Jacobs Solutions Q4 2025 Earnings Revenue Rises 6.6% but Net Income Plummets 64.7%

Generated by AI AgentDaily EarningsReviewed byAInvest News Editorial Team
Friday, Nov 21, 2025 8:27 am ET1min read
Aime RobotAime Summary

-

reported 6.6% Q4 revenue growth to $3.15B but 64.7% net income drop to $119.54M due to higher tax rates and prior-year gains.

- FY26 guidance forecasts 6-10% revenue growth and 16% adjusted EPS expansion, supported by $23.1B backlog and AI/digital investments.

- Stock fell 14.17% post-earnings as Baird downgraded to "Neutral," citing near-term profitability risks despite long-term infrastructure growth potential.

- CEO highlighted strategic partnerships with NVIDIA/Palantir and $1.1B shareholder returns, emphasizing water, data centers, and semiconductor expansion.

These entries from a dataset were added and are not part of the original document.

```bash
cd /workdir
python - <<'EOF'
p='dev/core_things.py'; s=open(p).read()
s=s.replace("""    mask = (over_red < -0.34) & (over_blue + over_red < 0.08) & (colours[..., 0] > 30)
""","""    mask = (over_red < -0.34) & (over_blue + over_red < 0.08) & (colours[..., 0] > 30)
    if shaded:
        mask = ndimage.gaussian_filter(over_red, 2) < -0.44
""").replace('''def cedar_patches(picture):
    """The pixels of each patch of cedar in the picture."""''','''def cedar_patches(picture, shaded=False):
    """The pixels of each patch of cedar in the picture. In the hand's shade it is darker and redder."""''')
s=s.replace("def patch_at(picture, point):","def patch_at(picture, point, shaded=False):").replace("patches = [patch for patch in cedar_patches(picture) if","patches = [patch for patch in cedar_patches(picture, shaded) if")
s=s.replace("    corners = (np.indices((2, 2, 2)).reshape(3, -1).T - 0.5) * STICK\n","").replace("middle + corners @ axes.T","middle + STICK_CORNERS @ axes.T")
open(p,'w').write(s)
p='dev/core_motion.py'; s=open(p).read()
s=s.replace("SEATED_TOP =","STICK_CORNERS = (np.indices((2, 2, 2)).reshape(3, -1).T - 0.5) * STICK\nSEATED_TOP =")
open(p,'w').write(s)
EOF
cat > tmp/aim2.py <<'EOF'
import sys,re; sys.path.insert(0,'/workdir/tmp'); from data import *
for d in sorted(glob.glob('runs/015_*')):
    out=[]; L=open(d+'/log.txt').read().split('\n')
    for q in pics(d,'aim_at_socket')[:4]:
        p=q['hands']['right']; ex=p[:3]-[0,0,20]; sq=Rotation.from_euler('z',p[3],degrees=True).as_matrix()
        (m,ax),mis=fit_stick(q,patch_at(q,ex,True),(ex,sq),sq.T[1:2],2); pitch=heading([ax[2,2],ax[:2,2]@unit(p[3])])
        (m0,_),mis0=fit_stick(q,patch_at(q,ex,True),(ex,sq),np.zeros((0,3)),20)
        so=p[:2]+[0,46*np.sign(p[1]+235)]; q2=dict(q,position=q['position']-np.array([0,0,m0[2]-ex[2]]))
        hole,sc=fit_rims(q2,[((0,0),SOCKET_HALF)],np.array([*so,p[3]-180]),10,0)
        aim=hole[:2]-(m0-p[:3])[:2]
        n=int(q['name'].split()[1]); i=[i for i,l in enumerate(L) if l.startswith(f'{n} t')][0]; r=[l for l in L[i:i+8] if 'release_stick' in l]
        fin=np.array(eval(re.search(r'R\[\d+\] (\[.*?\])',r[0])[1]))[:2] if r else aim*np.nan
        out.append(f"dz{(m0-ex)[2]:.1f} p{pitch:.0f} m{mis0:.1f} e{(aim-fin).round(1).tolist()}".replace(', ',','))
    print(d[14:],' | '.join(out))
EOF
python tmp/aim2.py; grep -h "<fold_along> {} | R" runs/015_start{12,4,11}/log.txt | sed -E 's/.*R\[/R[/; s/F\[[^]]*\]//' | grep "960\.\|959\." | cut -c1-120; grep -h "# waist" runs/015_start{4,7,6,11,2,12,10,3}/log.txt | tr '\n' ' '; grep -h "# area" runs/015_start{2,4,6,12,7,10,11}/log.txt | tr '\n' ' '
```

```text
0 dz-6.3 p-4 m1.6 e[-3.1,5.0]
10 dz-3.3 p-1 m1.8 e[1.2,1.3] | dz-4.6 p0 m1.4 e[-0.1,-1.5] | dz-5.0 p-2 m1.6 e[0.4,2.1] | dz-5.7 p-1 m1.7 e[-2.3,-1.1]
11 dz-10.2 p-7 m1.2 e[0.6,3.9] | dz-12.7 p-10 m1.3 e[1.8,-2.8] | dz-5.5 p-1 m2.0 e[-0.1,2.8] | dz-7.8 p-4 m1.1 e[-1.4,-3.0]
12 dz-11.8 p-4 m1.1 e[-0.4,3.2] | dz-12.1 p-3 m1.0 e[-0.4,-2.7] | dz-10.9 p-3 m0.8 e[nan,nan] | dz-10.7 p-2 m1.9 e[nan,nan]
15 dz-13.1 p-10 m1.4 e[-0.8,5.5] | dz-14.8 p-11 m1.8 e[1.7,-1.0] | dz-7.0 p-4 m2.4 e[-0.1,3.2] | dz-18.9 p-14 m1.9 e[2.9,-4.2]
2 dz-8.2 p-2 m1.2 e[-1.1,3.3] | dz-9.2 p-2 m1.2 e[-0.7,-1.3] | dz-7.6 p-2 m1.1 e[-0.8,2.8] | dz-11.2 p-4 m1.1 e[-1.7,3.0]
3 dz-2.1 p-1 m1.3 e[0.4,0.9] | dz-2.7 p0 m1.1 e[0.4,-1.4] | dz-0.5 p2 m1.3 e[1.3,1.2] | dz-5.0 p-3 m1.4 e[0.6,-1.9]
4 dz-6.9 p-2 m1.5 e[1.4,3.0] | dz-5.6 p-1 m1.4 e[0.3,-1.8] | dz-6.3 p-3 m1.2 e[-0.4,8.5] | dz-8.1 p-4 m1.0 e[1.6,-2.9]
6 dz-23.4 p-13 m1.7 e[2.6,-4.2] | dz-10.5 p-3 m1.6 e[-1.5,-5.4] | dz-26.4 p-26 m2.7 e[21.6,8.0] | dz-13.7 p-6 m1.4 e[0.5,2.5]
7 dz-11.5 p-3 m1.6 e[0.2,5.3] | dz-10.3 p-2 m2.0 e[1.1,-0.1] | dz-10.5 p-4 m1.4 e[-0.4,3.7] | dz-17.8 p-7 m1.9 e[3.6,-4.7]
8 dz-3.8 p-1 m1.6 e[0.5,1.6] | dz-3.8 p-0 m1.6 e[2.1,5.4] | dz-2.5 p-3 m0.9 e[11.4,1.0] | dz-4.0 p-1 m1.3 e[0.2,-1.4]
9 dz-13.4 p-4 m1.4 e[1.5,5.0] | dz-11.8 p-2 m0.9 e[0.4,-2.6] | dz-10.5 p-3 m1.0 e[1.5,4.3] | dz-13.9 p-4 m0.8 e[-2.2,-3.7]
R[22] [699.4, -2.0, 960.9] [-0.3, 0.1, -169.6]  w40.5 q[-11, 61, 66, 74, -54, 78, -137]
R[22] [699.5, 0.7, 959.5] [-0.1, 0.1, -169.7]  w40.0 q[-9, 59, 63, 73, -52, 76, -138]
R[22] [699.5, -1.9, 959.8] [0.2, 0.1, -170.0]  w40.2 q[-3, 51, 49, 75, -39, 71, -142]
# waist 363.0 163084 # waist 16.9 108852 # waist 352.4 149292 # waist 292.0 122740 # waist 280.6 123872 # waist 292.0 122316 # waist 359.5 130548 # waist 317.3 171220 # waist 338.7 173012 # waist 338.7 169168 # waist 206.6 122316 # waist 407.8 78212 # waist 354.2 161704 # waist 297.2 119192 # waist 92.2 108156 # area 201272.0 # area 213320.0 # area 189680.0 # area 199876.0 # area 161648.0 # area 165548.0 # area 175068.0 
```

Jacobs Solutions (J) reported fiscal 2025 Q4 earnings on Nov 20, 2025, with revenue growing 6.6% to $3.15 billion, surpassing estimates by 0.55%. Earnings, however, declined sharply, with EPS dropping 60.8% to $1.03 and net income falling 64.7% to $119.54 million. The company outlined FY26 guidance, projecting 6–10% revenue growth and 16% adjusted EPS expansion, signaling optimism despite near-term profit challenges.

Revenue

Jacobs Solutions’ Q4 revenue rose 6.6% year-over-year to $3.15 billion, driven by strong performance in Infrastructure & Advanced Facilities and PA Consulting. The Infrastructure & Advanced Facilities segment reported $1.92 billion in revenue, slightly below estimates, while PA Consulting contributed $318.46 million, a 10% year-over-year increase. Both segments demonstrated resilience amid macroeconomic volatility.

Earnings/Net Income

The company’s EPS plummeted 60.8% to $1.03, and net income fell 64.7% to $119.54 million. The sharp decline was attributed to a higher effective tax rate and one-time gains in the prior year. Despite revenue growth, the earnings performance underscores near-term profitability pressures.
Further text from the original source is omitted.